Root canal cleaning and shaping
An endodontist, experienced in the use of the Primary WaveOne Gold Reciprocating file (DentsplyMaillefer, Ballaigues, Switzerland), performed all procedures. The analysis of the radiographic images reproduced in three dimensional for the canal curvatures and shaping ability was carried out by an oral and maxillofacial radiologist who was blind in respect of all experimental groups.
The access coronal cavity was prepared using a round carbide bur #4 (DentsplyMaillefer, Ballaigues, Switzerland), and the canal patency checked with a #15 K-type hand file (DentsplyMaillefer, Ballaigues, Switzerland). The coronal third flared with Gates-Glidden drills 2 and 3 (DentsplyMaillefer, Ballaigues, Switzerland). Working length was confirmed manually with a #15 K-File using a standard protocol. A glide path created using a ProGlider instrument (16/02) (DentsplyMaillefer, Ballaigues, Switzerland) carried to the working length. A handpiece generated by an electric motor (Silver, VDW, Munich, Germany) was used for instrumentation. The speed, torque, and file sequence were applied according to the manufacturer's instructions. Only five canals were instrumented at each time interval to minimize operator fatigue. After each file sequence, the prepared canal was washed out with 3 ml of 3% NaOCl solution (Techno Dent, Greece), followed by a 5 ml solution of %17 EDTA (SPIDENT, Korea). Then, the canals were irrigated with 5 ml of 3% NaOCl as a final rinse. Root canal irrigations were performed by using a 5 mL disposable plastic syringe with a 30 gauge side opening needle (Optimus, SP, Brazil) at room temperature. The needle was inserted inside the canal without binding and the solutions were introduced slowly and passively allowing adequate back-flow.
Post‐instrumentation CBCT and digital periapical image analysis
After instrumentation, each tooth was repositioned in its previous position inside a plaster block. The post-CBCT and digital periapical radiographs were obtained with the same parameter applied in the pre- instrumentation phase. Longitudinal axial canal axis and canal curvature angle were determined (Fig.1 and Fig.2).

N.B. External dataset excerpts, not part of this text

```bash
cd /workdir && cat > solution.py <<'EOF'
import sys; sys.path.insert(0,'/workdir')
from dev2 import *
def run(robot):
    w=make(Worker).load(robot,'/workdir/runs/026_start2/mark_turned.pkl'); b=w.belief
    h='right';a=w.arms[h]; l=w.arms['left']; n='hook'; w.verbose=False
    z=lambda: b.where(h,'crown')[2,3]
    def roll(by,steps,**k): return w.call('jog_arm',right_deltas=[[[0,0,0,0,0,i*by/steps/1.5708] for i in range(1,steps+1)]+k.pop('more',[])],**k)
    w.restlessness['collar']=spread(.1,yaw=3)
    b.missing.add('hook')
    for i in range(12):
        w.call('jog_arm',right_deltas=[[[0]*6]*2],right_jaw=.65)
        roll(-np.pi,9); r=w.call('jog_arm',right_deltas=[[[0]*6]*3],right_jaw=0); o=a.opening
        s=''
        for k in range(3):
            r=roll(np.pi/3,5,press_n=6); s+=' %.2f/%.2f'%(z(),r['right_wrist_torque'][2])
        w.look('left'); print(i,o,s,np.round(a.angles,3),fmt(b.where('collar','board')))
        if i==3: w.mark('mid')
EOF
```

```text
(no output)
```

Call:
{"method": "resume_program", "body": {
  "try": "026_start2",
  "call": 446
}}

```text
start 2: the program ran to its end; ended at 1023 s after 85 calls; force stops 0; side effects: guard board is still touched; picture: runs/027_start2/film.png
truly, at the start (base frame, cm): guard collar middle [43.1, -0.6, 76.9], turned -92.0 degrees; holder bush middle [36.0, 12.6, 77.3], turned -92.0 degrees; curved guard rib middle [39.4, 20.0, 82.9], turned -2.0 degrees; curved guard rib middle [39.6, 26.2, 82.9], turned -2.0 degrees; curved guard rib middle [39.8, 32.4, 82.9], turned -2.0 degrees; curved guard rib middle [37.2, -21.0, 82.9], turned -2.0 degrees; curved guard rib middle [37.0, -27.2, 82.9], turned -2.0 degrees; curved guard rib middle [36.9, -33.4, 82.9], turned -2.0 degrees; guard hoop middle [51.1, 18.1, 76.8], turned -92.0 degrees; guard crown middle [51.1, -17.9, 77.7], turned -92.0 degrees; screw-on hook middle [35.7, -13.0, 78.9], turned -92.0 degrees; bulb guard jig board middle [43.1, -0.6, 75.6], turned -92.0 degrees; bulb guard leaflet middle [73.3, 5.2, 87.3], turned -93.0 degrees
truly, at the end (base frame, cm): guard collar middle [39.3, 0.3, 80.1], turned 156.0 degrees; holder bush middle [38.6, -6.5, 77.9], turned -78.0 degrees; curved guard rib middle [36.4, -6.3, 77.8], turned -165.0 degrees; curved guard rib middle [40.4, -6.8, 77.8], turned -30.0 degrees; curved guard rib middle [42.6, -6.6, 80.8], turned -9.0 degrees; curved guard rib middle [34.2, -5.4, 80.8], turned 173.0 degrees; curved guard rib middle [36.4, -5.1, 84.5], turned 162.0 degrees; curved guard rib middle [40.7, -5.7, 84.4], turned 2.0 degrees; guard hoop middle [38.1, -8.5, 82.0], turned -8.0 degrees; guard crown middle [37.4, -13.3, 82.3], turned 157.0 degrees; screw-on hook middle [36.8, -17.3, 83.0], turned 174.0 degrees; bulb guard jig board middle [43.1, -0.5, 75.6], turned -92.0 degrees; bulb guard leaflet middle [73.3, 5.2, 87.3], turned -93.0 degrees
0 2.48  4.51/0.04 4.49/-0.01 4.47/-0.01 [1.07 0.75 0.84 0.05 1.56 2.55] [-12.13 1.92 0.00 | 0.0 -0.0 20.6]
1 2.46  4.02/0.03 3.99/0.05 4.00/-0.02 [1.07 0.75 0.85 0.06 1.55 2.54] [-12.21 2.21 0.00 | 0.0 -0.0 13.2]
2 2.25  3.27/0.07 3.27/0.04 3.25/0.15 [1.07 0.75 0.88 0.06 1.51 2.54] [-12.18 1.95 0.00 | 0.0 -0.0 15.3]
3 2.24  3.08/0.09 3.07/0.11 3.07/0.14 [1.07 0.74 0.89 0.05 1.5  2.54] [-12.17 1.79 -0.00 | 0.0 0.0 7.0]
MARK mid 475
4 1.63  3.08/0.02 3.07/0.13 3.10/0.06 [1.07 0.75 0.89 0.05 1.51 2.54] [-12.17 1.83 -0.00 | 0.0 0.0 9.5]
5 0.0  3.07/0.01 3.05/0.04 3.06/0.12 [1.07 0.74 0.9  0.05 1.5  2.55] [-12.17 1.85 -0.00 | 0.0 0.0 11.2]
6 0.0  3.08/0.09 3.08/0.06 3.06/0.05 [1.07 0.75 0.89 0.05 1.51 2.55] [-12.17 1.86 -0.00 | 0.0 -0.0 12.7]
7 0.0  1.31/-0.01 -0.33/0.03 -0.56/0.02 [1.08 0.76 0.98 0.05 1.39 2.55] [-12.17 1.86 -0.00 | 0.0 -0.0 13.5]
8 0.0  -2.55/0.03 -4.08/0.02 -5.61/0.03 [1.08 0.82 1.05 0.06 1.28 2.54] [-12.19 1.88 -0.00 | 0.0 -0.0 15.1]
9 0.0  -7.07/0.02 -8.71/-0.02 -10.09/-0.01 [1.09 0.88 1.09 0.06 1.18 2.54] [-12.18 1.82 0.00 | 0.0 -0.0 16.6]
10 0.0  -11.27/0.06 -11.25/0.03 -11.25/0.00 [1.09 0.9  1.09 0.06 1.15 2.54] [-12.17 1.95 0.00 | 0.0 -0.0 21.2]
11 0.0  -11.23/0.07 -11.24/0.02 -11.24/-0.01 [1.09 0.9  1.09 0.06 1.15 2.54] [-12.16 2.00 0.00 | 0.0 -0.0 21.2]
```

The percentage of the change in canal curvature angle after instrumentation (canal axis modification) was calculated using the following formula [28];
Canal curvature angle after instrumentation- Canal curvature angle before instrumentation
Canal curvature angle before instrumentation X 100
Statistical analysis
Statistical analysis of data obtained in this study performed using IBM SPSS Statistics for Windows, version 24.0 (Armonk, NY: IBM) software. A P-value <0.05 was considered a statistically significant level. The sample size was determined with the Sealed Envelope software for a power of 80%. The normal distribution of the data was tested using the Shapiro-Wilk test. Chi-square tests were used to compare the frequencies of qualitative variables. When the distribution of variables was normal, an independent sample t-test was used to compare the results within the investigated parameters between moderate and severe curvature angles.